An easy riposte to those at the centre of disagreements is to call on “warring” sides to desist and return to solidarity and common purpose, but that is deceptive, because there is no unanimity on how to handle this crisis and to pretend otherwise is disingenuous. The argument that to enforce a national lockdown now is confronting rather than delaying the inevitable is persuasive, but there is also no guarantee that Level 5 restrictions would work as desired.

We have repeatedly been told public health policy will be dictated by the evidence and science, but as Luke O’Neill, now the most high-profile biochemist in the country, has often asserted, “the science is not settled” when it comes to this virus.

Another vocal contributor to the debate about responding to the virus is UCC professor in applied pathogen ecology Gerry Killeen, who has predicted repeated waves of the virus for the next four years unless restrictions remain in place and that the solution is to crush rather than flatten the curve, the logic being that not to attempt to crush it through lockdown will drag it out interminably.
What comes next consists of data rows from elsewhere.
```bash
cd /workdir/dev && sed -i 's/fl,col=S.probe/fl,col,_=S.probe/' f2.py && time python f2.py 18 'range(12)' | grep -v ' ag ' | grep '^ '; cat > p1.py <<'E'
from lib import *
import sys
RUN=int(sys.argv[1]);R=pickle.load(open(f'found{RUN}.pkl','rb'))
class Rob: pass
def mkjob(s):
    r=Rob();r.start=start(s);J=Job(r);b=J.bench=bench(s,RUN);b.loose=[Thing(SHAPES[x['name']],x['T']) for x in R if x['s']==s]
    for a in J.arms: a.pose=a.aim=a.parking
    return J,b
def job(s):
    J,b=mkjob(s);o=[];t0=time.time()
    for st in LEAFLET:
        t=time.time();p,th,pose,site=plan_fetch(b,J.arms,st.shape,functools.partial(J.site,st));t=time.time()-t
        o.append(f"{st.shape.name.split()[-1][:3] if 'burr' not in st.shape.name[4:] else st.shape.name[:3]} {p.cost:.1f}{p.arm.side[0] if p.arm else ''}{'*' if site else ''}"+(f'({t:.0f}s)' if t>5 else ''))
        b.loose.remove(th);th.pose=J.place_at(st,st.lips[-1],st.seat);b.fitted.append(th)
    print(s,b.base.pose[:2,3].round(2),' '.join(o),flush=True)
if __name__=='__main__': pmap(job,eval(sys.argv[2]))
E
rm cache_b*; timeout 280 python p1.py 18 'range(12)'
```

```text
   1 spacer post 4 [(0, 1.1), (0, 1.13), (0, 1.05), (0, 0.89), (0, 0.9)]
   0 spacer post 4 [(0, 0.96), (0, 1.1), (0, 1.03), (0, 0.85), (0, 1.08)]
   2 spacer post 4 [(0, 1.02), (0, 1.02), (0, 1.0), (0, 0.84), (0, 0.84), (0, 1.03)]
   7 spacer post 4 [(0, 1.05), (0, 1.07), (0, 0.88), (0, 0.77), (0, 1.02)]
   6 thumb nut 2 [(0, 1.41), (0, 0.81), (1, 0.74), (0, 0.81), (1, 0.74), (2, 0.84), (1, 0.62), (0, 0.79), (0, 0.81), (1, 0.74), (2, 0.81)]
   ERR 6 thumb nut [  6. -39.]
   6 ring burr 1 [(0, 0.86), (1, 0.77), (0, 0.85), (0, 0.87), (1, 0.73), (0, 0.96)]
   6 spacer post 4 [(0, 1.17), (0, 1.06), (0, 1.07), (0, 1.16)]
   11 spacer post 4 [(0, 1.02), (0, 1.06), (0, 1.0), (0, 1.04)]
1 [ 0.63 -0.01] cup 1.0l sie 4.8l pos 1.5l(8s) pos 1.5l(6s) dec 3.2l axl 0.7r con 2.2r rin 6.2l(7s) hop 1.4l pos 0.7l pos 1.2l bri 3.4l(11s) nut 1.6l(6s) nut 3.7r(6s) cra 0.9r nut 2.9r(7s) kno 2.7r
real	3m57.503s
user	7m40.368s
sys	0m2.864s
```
He maintained at the end of August “unless we change something it will be a thousand [cases] per day and two months after that there is no reason to believe it wouldn’t be 10,000 a day”. Yet Killeen also acknowledged this week “all of us are going to have been wrong about something”.

Genuine concern

Maynooth University immunologist Paul Moynagh has also questioned the strategy of rolling lockdowns: “There seems to be this default notion of responding by going to either local or full lockdown and we need to be more targeted".

Meanwhile, Dr Martin Feeley, who criticised the current restrictions as disproportionate, was forced to resign as clinical director of the Dublin Midlands Hospital Group for expressing his view that the social and economic costs of restrictions are outweighing the public health benefits. Feeley’s concern is what he describes as the “abject fear” people are living in. Many of his peers might disagree with his views, but I am not aware of a single member of Nphet or a senior politician who has defended Feeley’s right to give his opinion as an experienced medic and decried the idea that he should be compelled to resign for doing so.

Undoubtedly there are extremist groups seeking to malevolently exploit this crisis, but in the midst of the current power play we should not turn a blind eye to heavy-handed intolerance of diverse views born of genuine concern for public wellbeing.